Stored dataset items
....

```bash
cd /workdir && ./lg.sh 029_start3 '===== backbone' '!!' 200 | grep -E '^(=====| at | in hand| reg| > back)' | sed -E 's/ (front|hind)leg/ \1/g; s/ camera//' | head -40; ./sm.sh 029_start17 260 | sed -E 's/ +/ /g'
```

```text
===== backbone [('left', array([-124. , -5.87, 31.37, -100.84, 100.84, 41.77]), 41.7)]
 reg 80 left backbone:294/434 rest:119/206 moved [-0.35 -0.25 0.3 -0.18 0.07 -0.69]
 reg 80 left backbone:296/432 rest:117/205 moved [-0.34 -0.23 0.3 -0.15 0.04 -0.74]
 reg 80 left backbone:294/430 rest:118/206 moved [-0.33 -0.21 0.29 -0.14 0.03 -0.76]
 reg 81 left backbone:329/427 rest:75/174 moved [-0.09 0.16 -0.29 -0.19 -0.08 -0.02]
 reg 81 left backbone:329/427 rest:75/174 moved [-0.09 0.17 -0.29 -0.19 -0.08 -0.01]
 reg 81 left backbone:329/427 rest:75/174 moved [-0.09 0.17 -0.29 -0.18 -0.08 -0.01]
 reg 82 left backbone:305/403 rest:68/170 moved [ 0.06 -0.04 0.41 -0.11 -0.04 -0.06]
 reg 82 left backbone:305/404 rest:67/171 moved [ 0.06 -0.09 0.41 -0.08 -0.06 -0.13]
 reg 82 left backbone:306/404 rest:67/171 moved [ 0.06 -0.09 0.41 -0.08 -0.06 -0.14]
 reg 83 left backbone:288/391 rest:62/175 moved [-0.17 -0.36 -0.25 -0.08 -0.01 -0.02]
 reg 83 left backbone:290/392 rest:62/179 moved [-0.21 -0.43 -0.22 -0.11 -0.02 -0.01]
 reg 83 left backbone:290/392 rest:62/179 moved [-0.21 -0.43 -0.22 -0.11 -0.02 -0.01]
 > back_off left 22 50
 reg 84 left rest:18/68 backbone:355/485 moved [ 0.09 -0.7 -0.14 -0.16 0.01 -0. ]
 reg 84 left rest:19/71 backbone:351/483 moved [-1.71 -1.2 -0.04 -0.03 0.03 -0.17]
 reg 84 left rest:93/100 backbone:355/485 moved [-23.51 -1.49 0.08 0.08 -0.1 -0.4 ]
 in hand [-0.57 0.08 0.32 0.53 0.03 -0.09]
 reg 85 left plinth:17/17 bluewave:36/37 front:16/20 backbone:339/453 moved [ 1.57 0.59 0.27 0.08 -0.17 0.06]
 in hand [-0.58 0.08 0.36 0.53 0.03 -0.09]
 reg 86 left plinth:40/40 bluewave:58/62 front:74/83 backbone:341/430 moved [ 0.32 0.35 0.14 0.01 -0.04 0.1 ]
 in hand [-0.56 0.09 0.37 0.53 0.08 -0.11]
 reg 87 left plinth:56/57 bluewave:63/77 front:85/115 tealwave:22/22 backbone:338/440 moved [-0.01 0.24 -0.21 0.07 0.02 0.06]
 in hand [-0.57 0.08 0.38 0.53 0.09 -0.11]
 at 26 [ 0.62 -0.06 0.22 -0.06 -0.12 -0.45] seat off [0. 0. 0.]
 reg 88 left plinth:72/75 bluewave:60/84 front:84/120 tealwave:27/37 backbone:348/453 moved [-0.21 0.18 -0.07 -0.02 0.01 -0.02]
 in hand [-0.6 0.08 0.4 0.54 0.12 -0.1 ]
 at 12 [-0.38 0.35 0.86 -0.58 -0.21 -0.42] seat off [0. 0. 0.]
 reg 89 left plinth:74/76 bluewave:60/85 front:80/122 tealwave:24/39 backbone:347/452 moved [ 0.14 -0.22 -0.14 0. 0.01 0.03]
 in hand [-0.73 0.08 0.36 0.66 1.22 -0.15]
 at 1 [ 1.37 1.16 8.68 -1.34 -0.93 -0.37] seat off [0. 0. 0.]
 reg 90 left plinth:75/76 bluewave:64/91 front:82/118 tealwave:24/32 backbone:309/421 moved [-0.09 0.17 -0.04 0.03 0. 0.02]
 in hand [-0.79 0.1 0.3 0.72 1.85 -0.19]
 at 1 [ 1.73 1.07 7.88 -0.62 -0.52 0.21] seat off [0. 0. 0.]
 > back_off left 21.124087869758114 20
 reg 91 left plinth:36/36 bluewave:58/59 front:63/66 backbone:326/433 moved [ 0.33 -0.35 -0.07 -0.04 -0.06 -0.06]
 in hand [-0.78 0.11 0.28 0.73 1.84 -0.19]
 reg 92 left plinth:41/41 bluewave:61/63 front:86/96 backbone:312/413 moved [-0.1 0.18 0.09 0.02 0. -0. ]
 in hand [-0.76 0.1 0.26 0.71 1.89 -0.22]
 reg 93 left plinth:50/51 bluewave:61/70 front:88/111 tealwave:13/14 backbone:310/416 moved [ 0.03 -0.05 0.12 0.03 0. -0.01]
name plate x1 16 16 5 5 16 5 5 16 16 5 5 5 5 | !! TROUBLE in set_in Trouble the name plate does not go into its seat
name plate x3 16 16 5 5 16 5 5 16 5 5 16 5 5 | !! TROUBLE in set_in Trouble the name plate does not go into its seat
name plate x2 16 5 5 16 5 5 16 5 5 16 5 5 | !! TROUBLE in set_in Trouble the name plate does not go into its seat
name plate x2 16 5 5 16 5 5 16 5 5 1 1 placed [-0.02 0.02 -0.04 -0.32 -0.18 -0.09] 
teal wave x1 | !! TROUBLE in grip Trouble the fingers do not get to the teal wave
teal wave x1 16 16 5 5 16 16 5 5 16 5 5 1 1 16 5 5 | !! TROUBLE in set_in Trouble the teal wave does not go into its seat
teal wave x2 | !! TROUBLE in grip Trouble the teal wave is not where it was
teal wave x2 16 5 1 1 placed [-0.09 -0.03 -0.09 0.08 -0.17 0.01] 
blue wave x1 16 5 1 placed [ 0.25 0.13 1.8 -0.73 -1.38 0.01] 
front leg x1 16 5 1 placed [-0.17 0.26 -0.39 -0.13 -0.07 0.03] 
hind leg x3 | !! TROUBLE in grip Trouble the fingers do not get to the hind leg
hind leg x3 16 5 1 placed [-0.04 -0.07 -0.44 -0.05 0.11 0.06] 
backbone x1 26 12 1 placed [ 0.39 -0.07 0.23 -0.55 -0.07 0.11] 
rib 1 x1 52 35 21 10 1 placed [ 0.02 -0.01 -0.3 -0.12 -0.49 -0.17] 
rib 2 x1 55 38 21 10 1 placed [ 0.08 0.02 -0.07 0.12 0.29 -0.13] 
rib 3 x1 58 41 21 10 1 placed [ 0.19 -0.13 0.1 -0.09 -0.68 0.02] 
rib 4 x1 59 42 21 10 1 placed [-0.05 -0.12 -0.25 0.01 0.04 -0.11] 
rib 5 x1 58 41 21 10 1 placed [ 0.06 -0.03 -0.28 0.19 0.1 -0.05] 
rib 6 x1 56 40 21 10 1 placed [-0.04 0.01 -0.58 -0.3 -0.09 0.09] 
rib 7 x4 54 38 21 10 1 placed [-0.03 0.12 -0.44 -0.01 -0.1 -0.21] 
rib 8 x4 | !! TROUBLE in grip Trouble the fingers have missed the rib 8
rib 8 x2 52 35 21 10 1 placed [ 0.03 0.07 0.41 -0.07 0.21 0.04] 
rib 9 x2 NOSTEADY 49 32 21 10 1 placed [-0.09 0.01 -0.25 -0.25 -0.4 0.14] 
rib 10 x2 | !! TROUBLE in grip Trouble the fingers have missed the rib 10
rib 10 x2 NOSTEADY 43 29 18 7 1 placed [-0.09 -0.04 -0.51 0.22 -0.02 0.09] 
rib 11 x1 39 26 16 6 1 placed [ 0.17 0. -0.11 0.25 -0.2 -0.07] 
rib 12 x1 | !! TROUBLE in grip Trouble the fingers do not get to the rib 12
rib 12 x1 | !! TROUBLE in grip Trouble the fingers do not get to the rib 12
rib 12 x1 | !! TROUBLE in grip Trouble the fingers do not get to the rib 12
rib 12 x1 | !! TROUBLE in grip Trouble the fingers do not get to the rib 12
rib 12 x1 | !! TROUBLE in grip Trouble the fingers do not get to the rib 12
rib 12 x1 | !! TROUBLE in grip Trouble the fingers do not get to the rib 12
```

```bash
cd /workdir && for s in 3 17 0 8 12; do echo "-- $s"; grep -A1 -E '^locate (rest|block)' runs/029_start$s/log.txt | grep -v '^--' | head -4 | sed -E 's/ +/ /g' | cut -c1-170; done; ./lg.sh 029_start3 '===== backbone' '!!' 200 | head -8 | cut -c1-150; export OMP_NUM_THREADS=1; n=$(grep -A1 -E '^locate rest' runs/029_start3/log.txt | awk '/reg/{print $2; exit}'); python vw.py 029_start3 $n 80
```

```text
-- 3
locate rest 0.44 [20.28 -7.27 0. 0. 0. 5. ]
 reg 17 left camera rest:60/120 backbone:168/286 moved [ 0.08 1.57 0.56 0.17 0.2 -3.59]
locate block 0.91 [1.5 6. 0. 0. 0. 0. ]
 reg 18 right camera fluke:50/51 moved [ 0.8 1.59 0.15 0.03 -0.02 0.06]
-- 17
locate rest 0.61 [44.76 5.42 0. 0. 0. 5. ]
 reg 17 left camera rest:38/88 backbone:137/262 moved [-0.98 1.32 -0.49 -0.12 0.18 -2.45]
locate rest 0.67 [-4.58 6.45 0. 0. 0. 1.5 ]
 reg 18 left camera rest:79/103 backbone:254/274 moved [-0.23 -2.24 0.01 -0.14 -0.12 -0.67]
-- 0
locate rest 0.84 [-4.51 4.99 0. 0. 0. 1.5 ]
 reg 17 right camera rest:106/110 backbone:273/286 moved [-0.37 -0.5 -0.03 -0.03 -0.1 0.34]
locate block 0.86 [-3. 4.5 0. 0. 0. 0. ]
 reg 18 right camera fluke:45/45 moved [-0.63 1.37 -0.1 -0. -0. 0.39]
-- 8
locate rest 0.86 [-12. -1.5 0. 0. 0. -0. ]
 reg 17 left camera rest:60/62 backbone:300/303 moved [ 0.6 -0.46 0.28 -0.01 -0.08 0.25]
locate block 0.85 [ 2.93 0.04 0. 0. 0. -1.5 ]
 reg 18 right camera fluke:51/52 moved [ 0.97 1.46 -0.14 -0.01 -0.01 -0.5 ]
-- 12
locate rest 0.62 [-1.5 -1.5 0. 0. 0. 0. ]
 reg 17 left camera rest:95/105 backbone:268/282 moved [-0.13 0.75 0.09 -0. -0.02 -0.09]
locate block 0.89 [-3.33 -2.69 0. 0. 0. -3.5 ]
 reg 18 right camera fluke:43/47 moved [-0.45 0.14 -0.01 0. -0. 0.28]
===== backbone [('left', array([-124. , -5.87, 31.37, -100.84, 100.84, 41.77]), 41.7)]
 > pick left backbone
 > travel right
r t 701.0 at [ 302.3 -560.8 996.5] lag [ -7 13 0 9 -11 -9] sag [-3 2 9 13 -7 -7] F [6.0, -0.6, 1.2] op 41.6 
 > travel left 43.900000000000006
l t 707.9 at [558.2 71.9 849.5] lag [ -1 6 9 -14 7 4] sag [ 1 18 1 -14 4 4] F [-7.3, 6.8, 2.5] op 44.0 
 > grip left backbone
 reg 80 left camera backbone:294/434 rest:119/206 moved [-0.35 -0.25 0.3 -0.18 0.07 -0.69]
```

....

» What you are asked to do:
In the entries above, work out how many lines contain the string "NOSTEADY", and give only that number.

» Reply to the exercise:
2